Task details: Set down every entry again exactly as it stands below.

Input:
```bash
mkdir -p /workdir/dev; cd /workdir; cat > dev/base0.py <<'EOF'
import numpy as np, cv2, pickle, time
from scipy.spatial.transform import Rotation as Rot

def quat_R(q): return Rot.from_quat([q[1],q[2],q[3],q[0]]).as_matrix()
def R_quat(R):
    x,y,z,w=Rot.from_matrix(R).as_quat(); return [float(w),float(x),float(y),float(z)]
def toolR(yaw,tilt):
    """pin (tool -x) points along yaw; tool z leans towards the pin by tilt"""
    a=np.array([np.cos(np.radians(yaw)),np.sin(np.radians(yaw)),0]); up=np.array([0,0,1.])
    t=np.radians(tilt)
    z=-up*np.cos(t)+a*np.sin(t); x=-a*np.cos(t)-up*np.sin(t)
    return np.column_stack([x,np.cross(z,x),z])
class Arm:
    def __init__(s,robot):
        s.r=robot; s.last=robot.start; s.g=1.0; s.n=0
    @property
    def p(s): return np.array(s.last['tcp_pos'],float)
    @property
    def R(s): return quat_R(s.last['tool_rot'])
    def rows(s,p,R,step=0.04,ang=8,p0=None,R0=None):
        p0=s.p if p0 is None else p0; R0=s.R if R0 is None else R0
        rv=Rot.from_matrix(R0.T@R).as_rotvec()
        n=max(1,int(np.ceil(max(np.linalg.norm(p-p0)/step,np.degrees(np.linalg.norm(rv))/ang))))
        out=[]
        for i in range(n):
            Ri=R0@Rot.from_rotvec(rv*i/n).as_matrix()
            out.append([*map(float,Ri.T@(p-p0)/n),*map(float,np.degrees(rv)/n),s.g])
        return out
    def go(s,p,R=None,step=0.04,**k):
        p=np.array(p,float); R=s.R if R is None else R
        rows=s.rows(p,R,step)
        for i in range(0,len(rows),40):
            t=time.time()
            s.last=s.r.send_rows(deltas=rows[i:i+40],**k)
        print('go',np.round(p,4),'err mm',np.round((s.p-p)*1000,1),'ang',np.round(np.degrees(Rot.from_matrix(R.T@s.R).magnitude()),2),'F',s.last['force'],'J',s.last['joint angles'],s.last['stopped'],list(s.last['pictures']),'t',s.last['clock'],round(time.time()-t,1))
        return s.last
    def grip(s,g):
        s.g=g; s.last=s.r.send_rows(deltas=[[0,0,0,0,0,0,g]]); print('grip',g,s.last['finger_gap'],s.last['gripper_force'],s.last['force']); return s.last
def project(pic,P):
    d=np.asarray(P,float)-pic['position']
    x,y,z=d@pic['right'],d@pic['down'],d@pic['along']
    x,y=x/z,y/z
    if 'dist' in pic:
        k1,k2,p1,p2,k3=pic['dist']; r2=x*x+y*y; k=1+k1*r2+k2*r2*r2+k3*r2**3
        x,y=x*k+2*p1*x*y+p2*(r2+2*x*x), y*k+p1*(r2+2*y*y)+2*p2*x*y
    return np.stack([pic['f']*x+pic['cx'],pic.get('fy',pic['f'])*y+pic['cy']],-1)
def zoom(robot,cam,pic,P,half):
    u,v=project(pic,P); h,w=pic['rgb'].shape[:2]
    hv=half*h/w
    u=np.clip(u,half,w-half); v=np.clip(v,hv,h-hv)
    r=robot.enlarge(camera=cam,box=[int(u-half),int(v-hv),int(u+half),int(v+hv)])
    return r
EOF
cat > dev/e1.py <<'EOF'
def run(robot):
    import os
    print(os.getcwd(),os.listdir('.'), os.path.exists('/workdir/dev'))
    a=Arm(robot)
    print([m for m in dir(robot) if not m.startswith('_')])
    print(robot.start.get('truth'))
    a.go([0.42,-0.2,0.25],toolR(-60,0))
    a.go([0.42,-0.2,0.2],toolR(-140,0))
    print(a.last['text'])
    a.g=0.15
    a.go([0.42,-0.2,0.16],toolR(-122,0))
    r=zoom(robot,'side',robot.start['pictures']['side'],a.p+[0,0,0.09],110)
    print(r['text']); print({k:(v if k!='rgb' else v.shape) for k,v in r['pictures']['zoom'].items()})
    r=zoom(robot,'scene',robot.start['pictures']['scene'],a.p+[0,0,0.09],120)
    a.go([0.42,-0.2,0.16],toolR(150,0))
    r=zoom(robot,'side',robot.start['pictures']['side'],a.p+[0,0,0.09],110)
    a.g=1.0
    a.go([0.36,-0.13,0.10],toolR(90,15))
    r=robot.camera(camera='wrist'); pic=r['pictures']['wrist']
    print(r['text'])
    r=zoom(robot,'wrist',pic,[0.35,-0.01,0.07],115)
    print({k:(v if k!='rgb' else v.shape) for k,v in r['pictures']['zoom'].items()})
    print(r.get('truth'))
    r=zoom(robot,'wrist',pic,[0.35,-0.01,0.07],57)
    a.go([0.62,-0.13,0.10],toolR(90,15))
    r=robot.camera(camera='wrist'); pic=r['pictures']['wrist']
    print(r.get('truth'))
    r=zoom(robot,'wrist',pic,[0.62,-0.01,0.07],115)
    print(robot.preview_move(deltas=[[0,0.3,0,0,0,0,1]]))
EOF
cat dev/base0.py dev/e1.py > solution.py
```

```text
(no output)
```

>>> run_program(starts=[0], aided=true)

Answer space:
```bash
mkdir -p /workdir/dev; cd /workdir; cat > dev/base0.py <<'EOF'
import numpy as np, cv2, pickle, time
from scipy.spatial.transform import Rotation as Rot

def quat_R(q): return Rot.from_quat([q[1],q[2],q[3],q[0]]).as_matrix()
def R_quat(R):
    x,y,z,w=Rot.from_matrix(R).as_quat(); return [float(w),float(x),float(y),float(z)]
def toolR(yaw,tilt):
    """pin (tool -x) points along yaw; tool z leans towards the pin by tilt"""
    a=np.array([np.cos(np.radians(yaw)),np.sin(np.radians(yaw)),0]); up=np.array([0,0,1.])
    t=np.radians(tilt)
    z=-up*np.cos(t)+a*np.sin(t); x=-a*np.cos(t)-up*np.sin(t)
    return np.column_stack([x,np.cross(z,x),z])
class Arm:
    def __init__(s,robot):
        s.r=robot; s.last=robot.start; s.g=1.0; s.n=0
    @property
    def p(s): return np.array(s.last['tcp_pos'],float)
    @property
    def R(s): return quat_R(s.last['tool_rot'])
    def rows(s,p,R,step=0.04,ang=8,p0=None,R0=None):
        p0=s.p if p0 is None else p0; R0=s.R if R0 is None else R0
        rv=Rot.from_matrix(R0.T@R).as_rotvec()
        n=max(1,int(np.ceil(max(np.linalg.norm(p-p0)/step,np.degrees(np.linalg.norm(rv))/ang))))
        out=[]
        for i in range(n):
            Ri=R0@Rot.from_rotvec(rv*i/n).as_matrix()
            out.append([*map(float,Ri.T@(p-p0)/n),*map(float,np.degrees(rv)/n),s.g])
        return out
    def go(s,p,R=None,step=0.04,**k):
        p=np.array(p,float); R=s.R if R is None else R
        rows=s.rows(p,R,step)
        for i in range(0,len(rows),40):
            t=time.time()
            s.last=s.r.send_rows(deltas=rows[i:i+40],**k)
        print('go',np.round(p,4),'err mm',np.round((s.p-p)*1000,1),'ang',np.round(np.degrees(Rot.from_matrix(R.T@s.R).magnitude()),2),'F',s.last['force'],'J',s.last['joint angles'],s.last['stopped'],list(s.last['pictures']),'t',s.last['clock'],round(time.time()-t,1))
        return s.last
    def grip(s,g):
        s.g=g; s.last=s.r.send_rows(deltas=[[0,0,0,0,0,0,g]]); print('grip',g,s.last['finger_gap'],s.last['gripper_force'],s.last['force']); return s.last
def project(pic,P):
    d=np.asarray(P,float)-pic['position']
    x,y,z=d@pic['right'],d@pic['down'],d@pic['along']
    x,y=x/z,y/z
    if 'dist' in pic:
        k1,k2,p1,p2,k3=pic['dist']; r2=x*x+y*y; k=1+k1*r2+k2*r2*r2+k3*r2**3
        x,y=x*k+2*p1*x*y+p2*(r2+2*x*x), y*k+p1*(r2+2*y*y)+2*p2*x*y
    return np.stack([pic['f']*x+pic['cx'],pic.get('fy',pic['f'])*y+pic['cy']],-1)
def zoom(robot,cam,pic,P,half):
    u,v=project(pic,P); h,w=pic['rgb'].shape[:2]
    hv=half*h/w
    u=np.clip(u,half,w-half); v=np.clip(v,hv,h-hv)
    r=robot.enlarge(camera=cam,box=[int(u-half),int(v-hv),int(u+half),int(v+hv)])
    return r
EOF
cat > dev/e1.py <<'EOF'
def run(robot):
    import os
    print(os.getcwd(),os.listdir('.'), os.path.exists('/workdir/dev'))
    a=Arm(robot)
    print([m for m in dir(robot) if not m.startswith('_')])
    print(robot.start.get('truth'))
    a.go([0.42,-0.2,0.25],toolR(-60,0))
    a.go([0.42,-0.2,0.2],toolR(-140,0))
    print(a.last['text'])
    a.g=0.15
    a.go([0.42,-0.2,0.16],toolR(-122,0))
    r=zoom(robot,'side',robot.start['pictures']['side'],a.p+[0,0,0.09],110)
    print(r['text']); print({k:(v if k!='rgb' else v.shape) for k,v in r['pictures']['zoom'].items()})
    r=zoom(robot,'scene',robot.start['pictures']['scene'],a.p+[0,0,0.09],120)
    a.go([0.42,-0.2,0.16],toolR(150,0))
    r=zoom(robot,'side',robot.start['pictures']['side'],a.p+[0,0,0.09],110)
    a.g=1.0
    a.go([0.36,-0.13,0.10],toolR(90,15))
    r=robot.camera(camera='wrist'); pic=r['pictures']['wrist']
    print(r['text'])
    r=zoom(robot,'wrist',pic,[0.35,-0.01,0.07],115)
    print({k:(v if k!='rgb' else v.shape) for k,v in r['pictures']['zoom'].items()})
    print(r.get('truth'))
    r=zoom(robot,'wrist',pic,[0.35,-0.01,0.07],57)
    a.go([0.62,-0.13,0.10],toolR(90,15))
    r=robot.camera(camera='wrist'); pic=r['pictures']['wrist']
    print(r.get('truth'))
    r=zoom(robot,'wrist',pic,[0.62,-0.01,0.07],115)
    print(robot.preview_move(deltas=[[0,0.3,0,0,0,0,1]]))
EOF
cat dev/base0.py dev/e1.py > solution.py
```

```text
(no output)
```

>>> run_program(starts=[0], aided=true)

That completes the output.